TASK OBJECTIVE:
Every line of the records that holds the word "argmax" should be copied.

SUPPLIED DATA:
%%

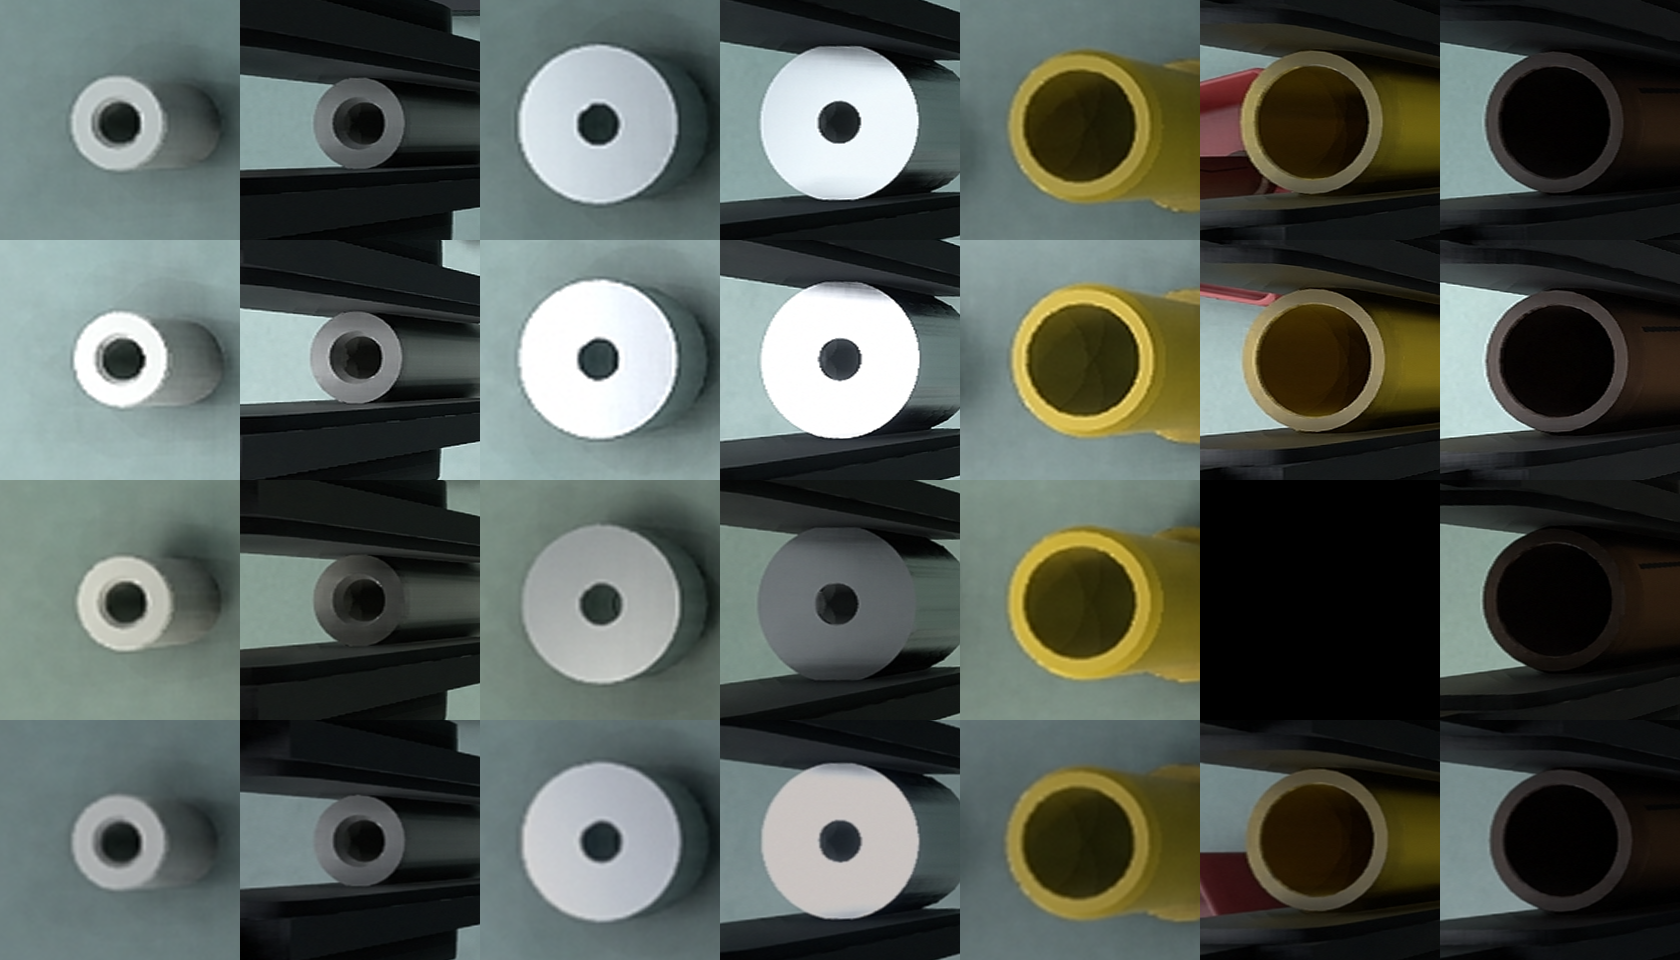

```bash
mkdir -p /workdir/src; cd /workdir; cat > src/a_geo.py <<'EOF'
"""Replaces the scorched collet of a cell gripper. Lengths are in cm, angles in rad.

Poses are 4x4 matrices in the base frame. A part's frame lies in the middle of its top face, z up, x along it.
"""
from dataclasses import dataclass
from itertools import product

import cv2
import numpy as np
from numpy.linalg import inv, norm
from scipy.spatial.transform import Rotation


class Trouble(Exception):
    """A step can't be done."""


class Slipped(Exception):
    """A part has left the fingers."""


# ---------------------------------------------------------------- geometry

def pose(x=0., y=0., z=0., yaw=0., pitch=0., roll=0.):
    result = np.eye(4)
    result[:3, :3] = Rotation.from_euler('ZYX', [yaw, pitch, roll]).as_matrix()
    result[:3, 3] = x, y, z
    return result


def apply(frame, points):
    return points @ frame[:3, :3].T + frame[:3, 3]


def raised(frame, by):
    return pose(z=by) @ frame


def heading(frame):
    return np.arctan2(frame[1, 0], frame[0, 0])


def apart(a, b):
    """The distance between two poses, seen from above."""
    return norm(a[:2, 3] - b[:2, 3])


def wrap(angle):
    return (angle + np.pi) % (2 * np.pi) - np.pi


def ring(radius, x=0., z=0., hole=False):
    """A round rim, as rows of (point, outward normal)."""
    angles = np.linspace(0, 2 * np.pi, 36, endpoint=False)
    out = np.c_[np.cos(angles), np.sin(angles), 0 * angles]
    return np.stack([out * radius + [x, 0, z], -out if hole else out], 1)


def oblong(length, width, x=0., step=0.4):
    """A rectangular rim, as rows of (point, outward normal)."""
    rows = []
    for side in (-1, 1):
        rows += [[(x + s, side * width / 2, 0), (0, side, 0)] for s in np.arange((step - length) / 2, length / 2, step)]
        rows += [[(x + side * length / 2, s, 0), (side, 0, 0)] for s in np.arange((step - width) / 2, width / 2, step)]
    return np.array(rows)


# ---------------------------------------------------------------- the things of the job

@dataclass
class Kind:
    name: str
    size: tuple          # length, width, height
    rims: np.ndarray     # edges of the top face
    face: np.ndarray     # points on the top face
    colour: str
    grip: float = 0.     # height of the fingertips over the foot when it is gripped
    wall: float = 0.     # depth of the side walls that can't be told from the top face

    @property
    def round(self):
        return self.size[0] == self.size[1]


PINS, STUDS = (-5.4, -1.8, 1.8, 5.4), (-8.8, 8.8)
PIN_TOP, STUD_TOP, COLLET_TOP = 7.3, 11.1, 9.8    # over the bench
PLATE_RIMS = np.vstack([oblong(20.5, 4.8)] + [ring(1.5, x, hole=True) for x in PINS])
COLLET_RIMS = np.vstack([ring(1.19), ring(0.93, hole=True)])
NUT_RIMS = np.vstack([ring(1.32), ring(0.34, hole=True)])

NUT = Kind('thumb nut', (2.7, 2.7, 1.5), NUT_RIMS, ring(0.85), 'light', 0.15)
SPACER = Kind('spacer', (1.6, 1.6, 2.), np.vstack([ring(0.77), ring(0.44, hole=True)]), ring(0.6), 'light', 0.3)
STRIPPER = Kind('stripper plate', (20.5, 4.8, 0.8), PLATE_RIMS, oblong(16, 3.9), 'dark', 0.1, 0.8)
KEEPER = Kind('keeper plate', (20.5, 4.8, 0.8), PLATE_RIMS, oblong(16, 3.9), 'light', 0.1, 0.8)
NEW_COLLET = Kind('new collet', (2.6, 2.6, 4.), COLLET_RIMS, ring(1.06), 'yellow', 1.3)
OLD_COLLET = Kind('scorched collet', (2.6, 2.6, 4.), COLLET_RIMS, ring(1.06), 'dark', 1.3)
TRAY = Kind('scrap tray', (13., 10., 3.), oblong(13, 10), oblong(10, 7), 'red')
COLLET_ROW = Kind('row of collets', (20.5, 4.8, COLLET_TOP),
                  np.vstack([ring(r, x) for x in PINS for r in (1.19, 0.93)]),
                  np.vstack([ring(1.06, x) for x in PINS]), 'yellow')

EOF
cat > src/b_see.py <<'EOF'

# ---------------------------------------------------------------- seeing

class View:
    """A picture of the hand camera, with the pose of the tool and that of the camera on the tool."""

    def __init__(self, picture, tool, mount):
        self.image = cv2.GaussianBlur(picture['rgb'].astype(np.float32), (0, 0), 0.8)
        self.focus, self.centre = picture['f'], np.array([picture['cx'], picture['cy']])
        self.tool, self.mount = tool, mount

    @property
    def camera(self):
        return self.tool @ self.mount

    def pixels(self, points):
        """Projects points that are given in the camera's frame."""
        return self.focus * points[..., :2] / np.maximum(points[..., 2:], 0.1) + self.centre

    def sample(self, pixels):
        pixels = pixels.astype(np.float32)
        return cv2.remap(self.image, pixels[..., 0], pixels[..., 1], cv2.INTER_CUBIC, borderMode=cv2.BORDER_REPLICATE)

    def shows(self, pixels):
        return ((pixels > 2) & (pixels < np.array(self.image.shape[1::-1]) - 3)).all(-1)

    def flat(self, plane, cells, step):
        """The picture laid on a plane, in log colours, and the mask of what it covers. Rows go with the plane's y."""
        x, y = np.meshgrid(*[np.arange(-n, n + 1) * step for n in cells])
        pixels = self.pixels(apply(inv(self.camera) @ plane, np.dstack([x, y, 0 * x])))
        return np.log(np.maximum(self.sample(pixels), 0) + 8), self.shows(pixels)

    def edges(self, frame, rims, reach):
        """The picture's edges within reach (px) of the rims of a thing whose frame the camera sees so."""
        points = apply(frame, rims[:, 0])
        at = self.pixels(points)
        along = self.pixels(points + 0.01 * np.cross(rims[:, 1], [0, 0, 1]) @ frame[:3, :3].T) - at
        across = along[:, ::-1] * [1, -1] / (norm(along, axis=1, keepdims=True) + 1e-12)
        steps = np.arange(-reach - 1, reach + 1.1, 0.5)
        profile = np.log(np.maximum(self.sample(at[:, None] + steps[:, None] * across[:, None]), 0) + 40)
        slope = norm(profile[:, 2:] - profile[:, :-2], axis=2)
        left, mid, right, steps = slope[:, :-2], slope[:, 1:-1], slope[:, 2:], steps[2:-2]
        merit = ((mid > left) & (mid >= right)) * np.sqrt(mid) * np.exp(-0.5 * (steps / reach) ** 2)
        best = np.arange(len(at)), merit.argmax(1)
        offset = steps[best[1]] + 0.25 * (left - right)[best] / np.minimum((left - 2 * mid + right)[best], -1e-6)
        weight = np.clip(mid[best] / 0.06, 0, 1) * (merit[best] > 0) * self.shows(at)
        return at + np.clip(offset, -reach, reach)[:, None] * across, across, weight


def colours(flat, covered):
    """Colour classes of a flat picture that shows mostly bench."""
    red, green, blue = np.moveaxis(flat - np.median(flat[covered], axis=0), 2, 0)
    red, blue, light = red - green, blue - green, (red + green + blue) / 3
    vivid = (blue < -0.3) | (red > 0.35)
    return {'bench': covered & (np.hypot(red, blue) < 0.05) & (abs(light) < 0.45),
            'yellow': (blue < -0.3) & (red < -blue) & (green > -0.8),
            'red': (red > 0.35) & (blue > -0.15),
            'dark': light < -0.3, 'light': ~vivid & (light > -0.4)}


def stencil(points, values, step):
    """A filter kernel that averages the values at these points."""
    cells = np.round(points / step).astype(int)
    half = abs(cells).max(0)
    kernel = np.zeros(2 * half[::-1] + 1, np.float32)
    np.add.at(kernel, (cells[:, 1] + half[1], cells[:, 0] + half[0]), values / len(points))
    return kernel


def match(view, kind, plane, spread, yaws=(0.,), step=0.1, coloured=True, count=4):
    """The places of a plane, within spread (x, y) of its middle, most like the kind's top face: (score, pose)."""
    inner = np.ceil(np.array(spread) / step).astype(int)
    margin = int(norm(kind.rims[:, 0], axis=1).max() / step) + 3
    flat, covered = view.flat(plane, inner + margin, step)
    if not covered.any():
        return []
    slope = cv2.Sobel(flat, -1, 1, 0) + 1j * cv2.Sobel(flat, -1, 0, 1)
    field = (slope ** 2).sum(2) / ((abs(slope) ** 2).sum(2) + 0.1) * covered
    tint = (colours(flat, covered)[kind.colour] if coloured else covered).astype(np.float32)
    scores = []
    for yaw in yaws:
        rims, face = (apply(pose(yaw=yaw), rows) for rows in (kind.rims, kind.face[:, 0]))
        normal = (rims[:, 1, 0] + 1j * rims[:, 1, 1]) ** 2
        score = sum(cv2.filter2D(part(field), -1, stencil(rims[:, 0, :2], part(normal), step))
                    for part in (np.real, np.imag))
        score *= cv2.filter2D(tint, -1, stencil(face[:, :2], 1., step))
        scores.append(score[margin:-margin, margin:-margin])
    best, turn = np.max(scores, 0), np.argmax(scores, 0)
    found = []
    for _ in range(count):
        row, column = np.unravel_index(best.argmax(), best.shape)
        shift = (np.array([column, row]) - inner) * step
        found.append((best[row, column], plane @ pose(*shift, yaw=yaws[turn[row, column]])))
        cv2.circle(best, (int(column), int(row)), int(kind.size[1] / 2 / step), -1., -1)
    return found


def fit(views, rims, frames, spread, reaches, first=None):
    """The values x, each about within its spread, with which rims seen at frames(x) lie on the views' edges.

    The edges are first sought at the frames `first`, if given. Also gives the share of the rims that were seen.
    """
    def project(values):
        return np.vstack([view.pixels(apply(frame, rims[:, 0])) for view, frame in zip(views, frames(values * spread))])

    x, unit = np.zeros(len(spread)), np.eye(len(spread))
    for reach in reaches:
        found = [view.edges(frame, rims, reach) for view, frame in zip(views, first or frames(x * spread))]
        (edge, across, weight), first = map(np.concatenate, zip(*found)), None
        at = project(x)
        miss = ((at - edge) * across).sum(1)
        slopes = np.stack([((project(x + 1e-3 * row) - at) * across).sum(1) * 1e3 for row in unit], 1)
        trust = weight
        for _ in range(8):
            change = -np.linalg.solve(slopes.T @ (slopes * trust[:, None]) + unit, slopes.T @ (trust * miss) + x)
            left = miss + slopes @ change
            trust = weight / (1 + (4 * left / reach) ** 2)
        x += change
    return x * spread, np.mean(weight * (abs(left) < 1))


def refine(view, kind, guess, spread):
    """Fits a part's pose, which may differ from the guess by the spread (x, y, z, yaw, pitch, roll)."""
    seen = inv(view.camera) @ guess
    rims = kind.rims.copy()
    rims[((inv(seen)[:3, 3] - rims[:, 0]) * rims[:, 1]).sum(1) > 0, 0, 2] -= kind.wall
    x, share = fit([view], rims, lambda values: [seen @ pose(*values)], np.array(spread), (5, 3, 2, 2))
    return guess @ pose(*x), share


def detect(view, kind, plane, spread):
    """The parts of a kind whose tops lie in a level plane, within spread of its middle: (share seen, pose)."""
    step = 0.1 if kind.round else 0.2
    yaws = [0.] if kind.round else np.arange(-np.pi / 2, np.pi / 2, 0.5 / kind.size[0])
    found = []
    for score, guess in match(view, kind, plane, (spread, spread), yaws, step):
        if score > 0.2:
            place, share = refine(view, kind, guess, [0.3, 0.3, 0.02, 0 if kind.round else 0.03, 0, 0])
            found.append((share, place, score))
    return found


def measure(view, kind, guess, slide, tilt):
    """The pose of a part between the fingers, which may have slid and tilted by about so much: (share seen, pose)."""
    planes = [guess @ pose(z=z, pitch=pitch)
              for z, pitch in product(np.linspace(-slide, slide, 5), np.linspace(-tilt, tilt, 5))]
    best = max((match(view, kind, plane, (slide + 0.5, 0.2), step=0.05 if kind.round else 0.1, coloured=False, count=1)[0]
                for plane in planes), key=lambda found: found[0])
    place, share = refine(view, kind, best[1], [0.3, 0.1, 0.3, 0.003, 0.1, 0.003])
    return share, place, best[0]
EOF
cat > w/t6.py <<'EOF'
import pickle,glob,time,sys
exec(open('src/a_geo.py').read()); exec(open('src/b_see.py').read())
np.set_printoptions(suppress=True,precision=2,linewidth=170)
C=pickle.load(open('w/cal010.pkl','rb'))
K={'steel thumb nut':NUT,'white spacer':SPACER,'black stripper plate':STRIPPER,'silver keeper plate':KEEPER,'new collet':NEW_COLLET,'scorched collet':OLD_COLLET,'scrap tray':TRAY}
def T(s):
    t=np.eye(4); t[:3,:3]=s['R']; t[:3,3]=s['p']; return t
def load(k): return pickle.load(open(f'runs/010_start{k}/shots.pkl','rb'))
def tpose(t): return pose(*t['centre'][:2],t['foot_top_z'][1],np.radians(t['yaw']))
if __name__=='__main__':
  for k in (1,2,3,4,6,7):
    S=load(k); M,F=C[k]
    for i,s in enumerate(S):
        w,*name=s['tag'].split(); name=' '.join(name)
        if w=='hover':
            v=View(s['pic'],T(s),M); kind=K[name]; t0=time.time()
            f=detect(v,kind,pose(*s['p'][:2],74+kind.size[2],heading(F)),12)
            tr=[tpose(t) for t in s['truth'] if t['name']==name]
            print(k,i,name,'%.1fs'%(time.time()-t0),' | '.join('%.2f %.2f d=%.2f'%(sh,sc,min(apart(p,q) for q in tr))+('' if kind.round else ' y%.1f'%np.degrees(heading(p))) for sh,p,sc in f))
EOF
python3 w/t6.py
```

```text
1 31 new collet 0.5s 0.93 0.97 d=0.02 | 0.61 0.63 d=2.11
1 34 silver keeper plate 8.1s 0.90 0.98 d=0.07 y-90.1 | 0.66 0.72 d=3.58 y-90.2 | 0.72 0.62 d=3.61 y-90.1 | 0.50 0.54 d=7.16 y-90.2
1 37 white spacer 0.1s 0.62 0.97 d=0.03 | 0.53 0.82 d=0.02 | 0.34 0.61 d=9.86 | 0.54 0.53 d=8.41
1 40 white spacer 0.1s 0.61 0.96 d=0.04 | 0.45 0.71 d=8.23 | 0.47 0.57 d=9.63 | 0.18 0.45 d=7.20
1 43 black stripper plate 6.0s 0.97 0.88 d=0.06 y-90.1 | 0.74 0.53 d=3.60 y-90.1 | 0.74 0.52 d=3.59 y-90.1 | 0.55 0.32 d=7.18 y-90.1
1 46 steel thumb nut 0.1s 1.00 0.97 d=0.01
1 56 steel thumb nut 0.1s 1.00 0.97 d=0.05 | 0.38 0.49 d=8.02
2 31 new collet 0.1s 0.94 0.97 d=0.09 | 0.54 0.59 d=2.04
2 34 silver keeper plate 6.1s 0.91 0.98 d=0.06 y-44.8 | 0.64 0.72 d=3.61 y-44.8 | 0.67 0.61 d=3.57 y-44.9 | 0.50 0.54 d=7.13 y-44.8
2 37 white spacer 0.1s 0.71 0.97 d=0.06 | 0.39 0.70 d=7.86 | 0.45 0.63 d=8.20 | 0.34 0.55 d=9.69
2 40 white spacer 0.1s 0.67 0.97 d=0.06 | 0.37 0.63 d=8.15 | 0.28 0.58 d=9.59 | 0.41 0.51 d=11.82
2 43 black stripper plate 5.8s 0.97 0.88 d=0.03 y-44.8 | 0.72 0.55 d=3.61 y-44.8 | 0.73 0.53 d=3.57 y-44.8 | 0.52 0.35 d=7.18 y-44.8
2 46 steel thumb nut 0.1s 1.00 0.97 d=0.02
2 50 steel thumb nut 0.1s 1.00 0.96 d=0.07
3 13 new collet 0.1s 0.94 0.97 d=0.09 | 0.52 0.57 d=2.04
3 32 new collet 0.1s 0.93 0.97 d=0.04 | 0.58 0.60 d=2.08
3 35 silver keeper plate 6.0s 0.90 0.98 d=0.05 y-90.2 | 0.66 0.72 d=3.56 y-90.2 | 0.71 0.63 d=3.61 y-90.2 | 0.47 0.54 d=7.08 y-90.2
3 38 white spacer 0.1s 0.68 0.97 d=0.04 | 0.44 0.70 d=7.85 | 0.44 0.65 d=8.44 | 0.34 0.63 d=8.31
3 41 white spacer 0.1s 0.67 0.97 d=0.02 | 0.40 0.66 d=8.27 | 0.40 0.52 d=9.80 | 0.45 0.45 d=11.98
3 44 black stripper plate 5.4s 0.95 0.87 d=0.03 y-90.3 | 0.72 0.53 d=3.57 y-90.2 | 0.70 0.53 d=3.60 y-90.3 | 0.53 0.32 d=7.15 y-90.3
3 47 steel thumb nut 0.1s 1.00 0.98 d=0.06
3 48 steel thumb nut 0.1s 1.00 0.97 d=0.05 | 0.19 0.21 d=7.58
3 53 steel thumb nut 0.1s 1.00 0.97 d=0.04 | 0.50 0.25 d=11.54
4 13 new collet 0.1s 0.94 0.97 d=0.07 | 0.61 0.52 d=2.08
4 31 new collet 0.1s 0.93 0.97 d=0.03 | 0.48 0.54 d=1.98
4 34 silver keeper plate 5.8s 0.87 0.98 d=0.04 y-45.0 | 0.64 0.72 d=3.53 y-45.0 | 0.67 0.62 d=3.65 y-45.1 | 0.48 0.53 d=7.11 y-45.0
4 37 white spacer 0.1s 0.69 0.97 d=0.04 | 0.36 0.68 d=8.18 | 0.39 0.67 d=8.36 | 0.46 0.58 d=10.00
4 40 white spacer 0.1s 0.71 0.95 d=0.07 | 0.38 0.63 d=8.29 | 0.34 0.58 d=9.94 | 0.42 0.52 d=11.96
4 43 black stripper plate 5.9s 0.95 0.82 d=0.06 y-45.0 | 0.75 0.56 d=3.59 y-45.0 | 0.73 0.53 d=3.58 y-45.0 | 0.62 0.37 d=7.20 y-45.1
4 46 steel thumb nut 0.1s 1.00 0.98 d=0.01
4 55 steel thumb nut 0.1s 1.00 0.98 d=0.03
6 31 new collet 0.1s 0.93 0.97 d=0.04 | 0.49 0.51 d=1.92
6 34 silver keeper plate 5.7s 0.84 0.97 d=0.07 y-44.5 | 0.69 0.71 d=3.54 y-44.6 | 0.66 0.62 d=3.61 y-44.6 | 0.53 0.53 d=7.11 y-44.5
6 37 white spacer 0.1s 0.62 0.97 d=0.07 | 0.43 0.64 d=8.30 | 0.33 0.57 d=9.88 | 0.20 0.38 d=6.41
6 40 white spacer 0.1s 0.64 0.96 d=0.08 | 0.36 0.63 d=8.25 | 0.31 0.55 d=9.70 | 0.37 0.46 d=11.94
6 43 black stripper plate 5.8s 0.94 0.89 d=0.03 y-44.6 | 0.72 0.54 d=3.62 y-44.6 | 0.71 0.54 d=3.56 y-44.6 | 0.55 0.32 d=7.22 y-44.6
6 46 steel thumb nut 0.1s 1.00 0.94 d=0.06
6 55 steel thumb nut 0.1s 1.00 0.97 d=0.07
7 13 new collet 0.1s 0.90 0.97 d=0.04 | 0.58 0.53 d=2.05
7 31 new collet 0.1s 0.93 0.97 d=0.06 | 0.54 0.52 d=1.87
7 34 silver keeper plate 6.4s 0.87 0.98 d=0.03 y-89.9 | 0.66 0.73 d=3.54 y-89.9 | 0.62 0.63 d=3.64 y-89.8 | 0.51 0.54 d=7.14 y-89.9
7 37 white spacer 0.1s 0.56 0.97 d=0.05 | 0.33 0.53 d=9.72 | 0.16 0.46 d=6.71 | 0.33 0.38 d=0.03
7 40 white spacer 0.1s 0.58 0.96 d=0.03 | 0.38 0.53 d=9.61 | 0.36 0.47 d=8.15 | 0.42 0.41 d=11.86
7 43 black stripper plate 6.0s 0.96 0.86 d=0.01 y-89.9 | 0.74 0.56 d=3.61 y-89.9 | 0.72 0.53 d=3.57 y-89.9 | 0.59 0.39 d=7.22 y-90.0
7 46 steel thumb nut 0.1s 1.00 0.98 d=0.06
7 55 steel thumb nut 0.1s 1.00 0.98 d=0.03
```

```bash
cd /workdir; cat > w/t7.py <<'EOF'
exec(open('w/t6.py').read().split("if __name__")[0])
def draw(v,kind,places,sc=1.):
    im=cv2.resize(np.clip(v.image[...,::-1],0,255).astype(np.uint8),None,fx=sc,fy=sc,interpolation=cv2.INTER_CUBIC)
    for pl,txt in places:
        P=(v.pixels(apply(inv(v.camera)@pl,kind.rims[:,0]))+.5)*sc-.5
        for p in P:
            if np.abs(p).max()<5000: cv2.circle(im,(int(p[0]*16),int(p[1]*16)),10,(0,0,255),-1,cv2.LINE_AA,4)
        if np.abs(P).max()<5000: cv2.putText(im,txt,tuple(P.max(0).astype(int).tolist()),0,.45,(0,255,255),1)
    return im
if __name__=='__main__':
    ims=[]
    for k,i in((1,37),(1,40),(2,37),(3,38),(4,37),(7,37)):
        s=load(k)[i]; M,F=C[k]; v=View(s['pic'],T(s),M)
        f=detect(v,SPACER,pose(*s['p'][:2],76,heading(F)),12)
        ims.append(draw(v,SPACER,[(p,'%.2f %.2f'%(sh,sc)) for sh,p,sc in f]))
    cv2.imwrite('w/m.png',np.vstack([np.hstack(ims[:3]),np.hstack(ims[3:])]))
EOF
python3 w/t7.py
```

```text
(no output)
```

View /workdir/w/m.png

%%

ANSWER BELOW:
        best = np.arange(len(at)), merit.argmax(1)
    best, turn = np.max(scores, 0), np.argmax(scores, 0)
        row, column = np.unravel_index(best.argmax(), best.shape)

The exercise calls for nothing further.